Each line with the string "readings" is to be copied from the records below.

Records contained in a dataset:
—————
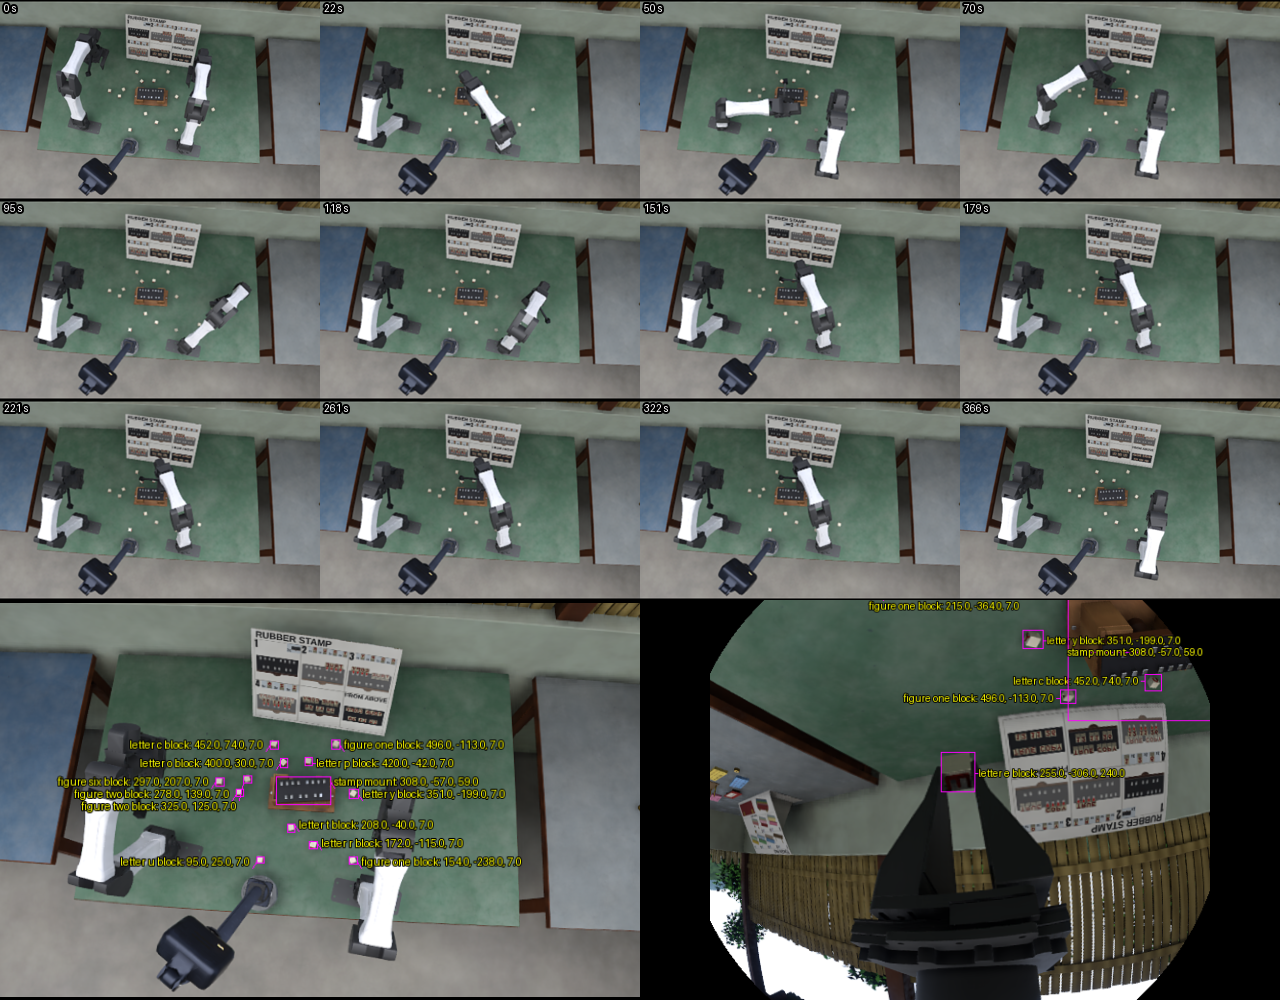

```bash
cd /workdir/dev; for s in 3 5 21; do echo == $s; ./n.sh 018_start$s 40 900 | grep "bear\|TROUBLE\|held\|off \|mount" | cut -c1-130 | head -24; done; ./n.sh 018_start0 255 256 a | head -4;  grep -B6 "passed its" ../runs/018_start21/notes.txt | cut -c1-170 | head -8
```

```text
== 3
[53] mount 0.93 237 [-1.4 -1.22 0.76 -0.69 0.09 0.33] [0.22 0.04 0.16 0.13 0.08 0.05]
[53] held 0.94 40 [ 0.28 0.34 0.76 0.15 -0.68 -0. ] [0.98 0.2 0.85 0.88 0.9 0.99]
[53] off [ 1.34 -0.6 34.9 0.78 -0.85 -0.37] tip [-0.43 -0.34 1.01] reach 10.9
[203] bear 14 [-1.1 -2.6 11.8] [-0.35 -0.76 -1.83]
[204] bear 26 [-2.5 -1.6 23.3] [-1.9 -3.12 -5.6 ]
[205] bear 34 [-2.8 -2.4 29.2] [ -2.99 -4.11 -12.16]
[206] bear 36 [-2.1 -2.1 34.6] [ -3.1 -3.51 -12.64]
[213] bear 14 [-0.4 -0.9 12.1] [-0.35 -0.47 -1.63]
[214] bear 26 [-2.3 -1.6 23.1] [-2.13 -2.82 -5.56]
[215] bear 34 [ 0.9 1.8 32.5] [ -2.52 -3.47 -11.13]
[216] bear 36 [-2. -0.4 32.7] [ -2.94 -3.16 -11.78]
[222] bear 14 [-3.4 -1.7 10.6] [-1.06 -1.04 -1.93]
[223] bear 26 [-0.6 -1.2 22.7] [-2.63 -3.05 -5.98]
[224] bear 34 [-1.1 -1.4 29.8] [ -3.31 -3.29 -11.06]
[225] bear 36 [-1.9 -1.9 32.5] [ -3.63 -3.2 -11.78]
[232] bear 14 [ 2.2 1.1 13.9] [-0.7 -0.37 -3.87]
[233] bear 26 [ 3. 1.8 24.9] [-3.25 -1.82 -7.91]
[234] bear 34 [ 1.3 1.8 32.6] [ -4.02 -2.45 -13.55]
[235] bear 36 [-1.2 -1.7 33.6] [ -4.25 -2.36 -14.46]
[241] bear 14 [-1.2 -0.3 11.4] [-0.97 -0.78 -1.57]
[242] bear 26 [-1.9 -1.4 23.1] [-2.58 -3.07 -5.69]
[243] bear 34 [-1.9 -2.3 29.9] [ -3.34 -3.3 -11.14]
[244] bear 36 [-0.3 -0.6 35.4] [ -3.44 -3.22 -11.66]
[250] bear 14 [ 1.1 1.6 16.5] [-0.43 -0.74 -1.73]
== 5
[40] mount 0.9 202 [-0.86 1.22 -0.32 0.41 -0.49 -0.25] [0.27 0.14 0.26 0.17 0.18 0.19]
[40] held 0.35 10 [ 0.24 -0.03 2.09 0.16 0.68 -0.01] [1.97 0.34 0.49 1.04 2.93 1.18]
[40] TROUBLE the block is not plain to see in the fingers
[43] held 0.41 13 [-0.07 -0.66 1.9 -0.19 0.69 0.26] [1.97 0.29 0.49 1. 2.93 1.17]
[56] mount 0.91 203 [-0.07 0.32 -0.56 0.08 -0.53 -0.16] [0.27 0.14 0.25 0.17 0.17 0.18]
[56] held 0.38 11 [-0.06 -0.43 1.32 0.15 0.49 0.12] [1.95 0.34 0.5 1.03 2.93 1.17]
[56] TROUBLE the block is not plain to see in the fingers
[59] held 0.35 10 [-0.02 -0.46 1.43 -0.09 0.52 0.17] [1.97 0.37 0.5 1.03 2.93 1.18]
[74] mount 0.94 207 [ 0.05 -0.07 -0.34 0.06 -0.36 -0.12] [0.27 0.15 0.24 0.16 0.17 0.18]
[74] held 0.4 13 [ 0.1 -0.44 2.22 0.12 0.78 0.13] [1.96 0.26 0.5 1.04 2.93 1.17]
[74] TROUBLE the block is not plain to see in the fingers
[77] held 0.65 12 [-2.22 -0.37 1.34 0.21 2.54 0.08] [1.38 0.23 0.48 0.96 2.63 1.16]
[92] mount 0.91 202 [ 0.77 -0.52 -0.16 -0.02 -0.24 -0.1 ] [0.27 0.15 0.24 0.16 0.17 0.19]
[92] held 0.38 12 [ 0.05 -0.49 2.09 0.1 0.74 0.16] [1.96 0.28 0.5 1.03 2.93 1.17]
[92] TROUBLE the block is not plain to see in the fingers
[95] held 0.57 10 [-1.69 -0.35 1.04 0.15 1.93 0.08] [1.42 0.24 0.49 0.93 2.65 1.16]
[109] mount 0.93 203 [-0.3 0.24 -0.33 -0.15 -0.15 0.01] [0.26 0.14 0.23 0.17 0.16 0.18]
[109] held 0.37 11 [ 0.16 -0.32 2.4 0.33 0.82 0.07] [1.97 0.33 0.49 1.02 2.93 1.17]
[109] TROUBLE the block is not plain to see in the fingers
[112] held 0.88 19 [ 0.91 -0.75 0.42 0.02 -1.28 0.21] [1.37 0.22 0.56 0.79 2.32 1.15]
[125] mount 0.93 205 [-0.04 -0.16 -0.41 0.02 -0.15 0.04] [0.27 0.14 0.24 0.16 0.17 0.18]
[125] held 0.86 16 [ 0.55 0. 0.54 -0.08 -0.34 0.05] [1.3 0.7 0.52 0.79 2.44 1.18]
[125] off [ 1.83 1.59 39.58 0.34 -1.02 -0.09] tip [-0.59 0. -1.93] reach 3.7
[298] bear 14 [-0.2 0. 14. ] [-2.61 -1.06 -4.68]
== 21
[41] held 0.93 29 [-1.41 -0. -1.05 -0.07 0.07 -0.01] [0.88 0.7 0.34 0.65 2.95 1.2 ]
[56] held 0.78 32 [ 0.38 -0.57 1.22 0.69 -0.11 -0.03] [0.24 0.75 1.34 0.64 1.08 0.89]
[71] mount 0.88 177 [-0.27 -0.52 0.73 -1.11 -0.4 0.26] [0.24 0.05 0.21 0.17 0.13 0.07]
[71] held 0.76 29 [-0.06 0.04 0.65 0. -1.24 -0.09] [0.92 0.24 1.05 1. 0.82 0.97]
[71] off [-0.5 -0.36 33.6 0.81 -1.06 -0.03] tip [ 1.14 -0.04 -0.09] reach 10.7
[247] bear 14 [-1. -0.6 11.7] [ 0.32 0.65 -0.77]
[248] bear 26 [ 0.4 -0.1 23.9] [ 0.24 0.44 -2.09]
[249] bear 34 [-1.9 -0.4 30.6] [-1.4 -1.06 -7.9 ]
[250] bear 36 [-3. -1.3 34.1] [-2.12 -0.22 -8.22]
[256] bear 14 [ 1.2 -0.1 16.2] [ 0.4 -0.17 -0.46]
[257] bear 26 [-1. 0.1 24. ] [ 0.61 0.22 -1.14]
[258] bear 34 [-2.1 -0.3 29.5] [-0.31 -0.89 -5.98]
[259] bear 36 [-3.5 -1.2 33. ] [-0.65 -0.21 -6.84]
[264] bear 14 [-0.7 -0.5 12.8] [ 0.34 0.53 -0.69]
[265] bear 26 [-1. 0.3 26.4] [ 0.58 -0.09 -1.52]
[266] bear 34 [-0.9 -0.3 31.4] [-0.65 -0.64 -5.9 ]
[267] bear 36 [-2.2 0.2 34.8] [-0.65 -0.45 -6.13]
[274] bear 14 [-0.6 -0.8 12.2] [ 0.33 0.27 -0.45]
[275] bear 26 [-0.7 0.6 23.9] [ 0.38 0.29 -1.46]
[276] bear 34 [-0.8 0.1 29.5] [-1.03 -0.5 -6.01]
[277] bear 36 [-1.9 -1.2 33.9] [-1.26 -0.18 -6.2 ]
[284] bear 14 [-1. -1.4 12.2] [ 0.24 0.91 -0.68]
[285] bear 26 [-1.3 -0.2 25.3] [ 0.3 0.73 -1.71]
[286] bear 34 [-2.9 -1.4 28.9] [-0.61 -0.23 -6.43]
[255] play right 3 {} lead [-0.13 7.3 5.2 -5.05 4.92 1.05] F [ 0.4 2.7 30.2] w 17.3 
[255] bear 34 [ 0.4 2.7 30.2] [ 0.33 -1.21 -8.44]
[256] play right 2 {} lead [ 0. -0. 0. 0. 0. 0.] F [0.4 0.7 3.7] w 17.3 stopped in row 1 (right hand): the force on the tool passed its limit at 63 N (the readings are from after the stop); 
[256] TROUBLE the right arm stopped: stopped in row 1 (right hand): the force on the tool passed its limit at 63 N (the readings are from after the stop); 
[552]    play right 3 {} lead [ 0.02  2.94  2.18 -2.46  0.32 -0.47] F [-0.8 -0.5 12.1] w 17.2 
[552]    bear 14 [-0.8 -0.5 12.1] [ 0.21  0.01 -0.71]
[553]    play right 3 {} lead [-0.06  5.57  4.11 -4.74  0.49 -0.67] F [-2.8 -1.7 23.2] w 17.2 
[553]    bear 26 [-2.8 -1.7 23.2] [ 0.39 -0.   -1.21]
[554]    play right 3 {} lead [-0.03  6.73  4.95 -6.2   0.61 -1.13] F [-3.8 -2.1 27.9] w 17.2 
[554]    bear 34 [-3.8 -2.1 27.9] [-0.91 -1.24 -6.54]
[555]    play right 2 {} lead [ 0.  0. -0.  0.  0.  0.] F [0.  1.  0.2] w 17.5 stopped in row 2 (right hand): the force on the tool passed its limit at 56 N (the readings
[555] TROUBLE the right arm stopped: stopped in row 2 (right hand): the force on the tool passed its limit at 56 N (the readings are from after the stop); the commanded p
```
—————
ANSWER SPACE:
[256] play right 2 {} lead [ 0. -0. 0. 0. 0. 0.] F [0.4 0.7 3.7] w 17.3 stopped in row 1 (right hand): the force on the tool passed its limit at 63 N (the readings are from after the stop); 
[256] TROUBLE the right arm stopped: stopped in row 1 (right hand): the force on the tool passed its limit at 63 N (the readings are from after the stop); 
[555]    play right 2 {} lead [ 0.  0. -0.  0.  0.  0.] F [0.  1.  0.2] w 17.5 stopped in row 2 (right hand): the force on the tool passed its limit at 56 N (the readings
[555] TROUBLE the right arm stopped: stopped in row 2 (right hand): the force on the tool passed its limit at 56 N (the readings are from after the stop); the commanded p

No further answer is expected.